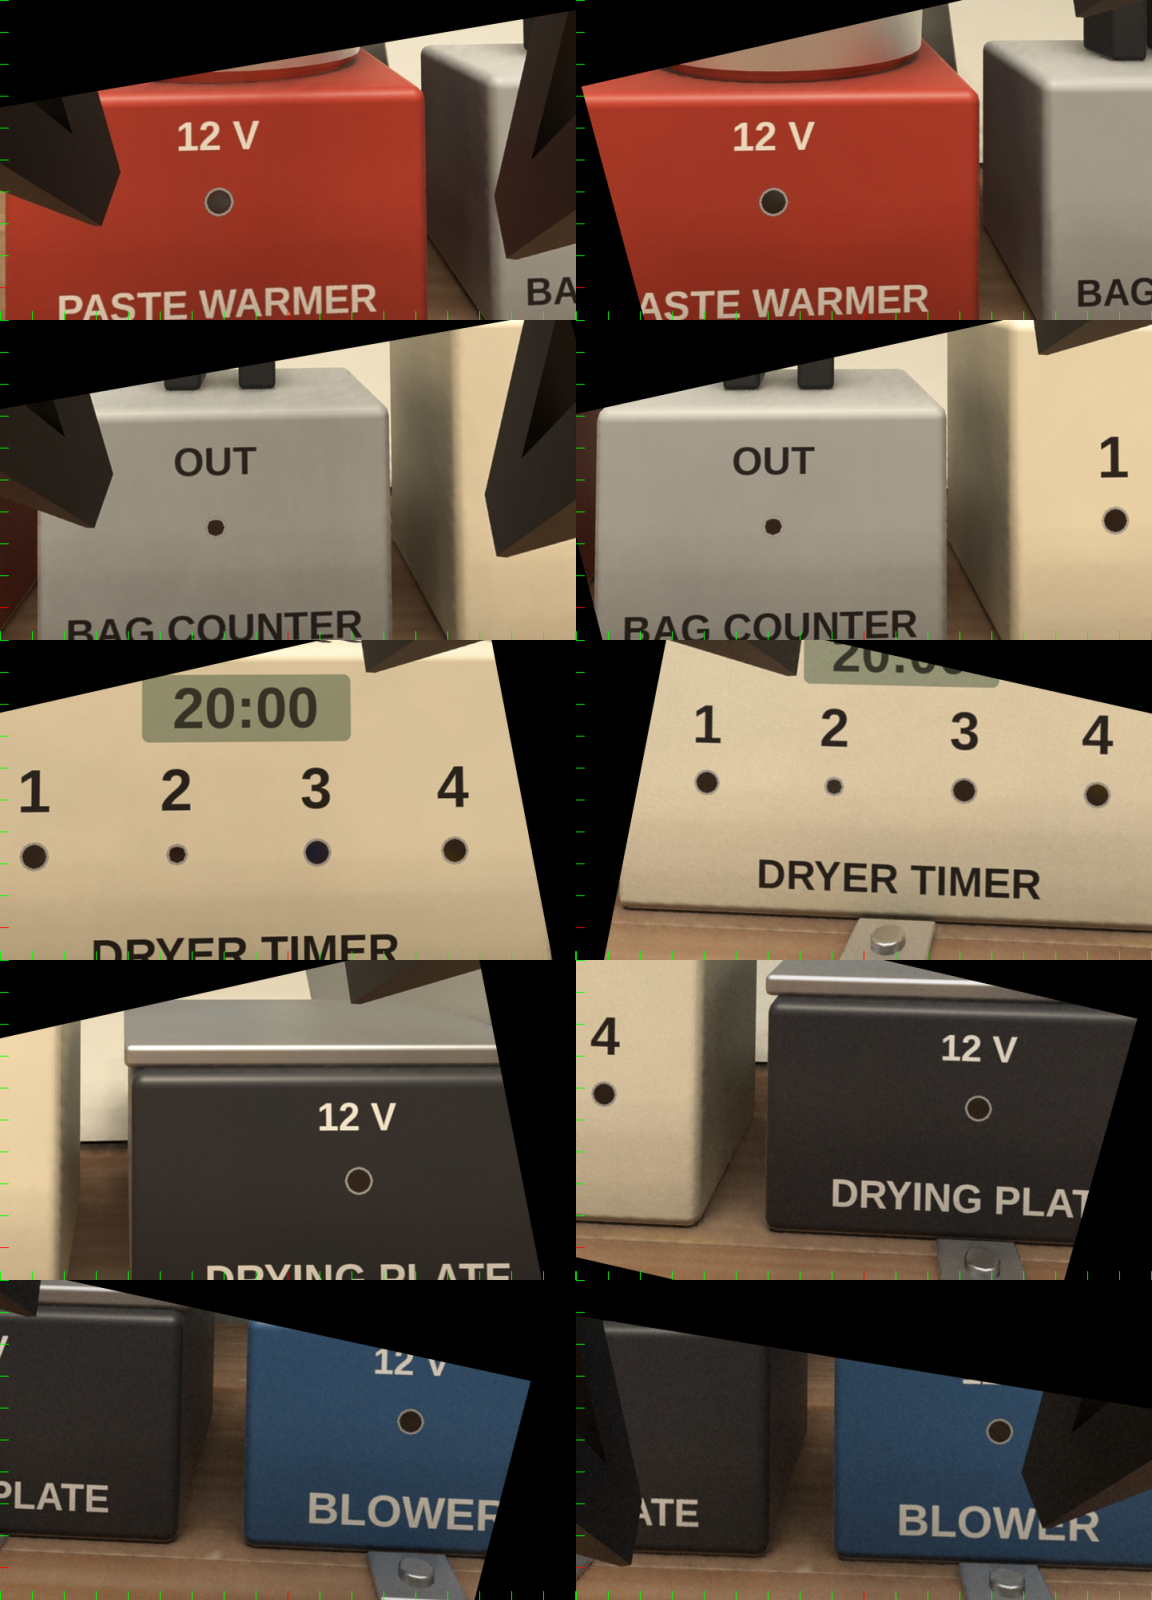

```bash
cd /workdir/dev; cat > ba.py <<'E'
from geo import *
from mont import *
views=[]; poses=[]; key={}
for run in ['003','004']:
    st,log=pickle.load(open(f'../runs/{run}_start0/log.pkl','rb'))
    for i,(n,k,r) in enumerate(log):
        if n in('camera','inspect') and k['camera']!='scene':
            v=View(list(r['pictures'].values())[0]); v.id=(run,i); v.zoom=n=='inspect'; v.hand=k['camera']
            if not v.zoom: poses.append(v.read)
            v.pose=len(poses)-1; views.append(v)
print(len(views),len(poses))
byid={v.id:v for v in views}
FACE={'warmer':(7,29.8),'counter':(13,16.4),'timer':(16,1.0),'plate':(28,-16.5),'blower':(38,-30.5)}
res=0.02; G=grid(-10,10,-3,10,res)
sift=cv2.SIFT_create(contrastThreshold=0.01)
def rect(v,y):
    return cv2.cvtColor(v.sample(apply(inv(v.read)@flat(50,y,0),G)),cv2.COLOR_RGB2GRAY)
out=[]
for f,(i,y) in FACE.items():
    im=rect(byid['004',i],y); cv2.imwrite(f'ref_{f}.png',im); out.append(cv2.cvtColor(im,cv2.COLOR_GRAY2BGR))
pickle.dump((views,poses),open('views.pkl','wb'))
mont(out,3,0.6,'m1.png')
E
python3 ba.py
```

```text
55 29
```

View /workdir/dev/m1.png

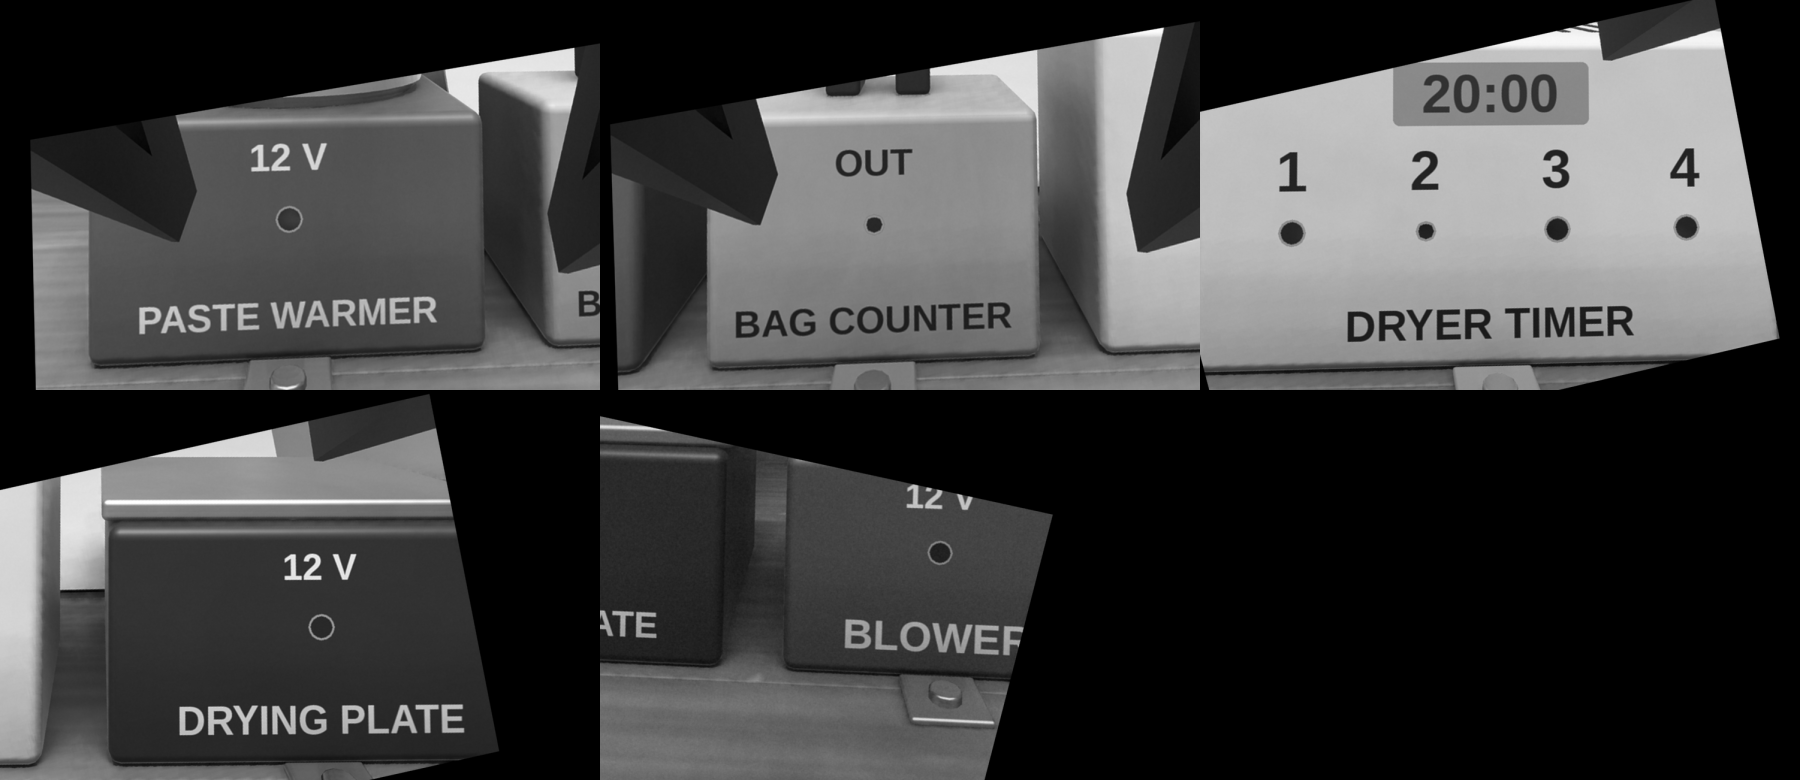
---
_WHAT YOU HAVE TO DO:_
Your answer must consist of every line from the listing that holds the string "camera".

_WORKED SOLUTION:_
        if n in('camera','inspect') and k['camera']!='scene':
            v=View(list(r['pictures'].values())[0]); v.id=(run,i); v.zoom=n=='inspect'; v.hand=k['camera']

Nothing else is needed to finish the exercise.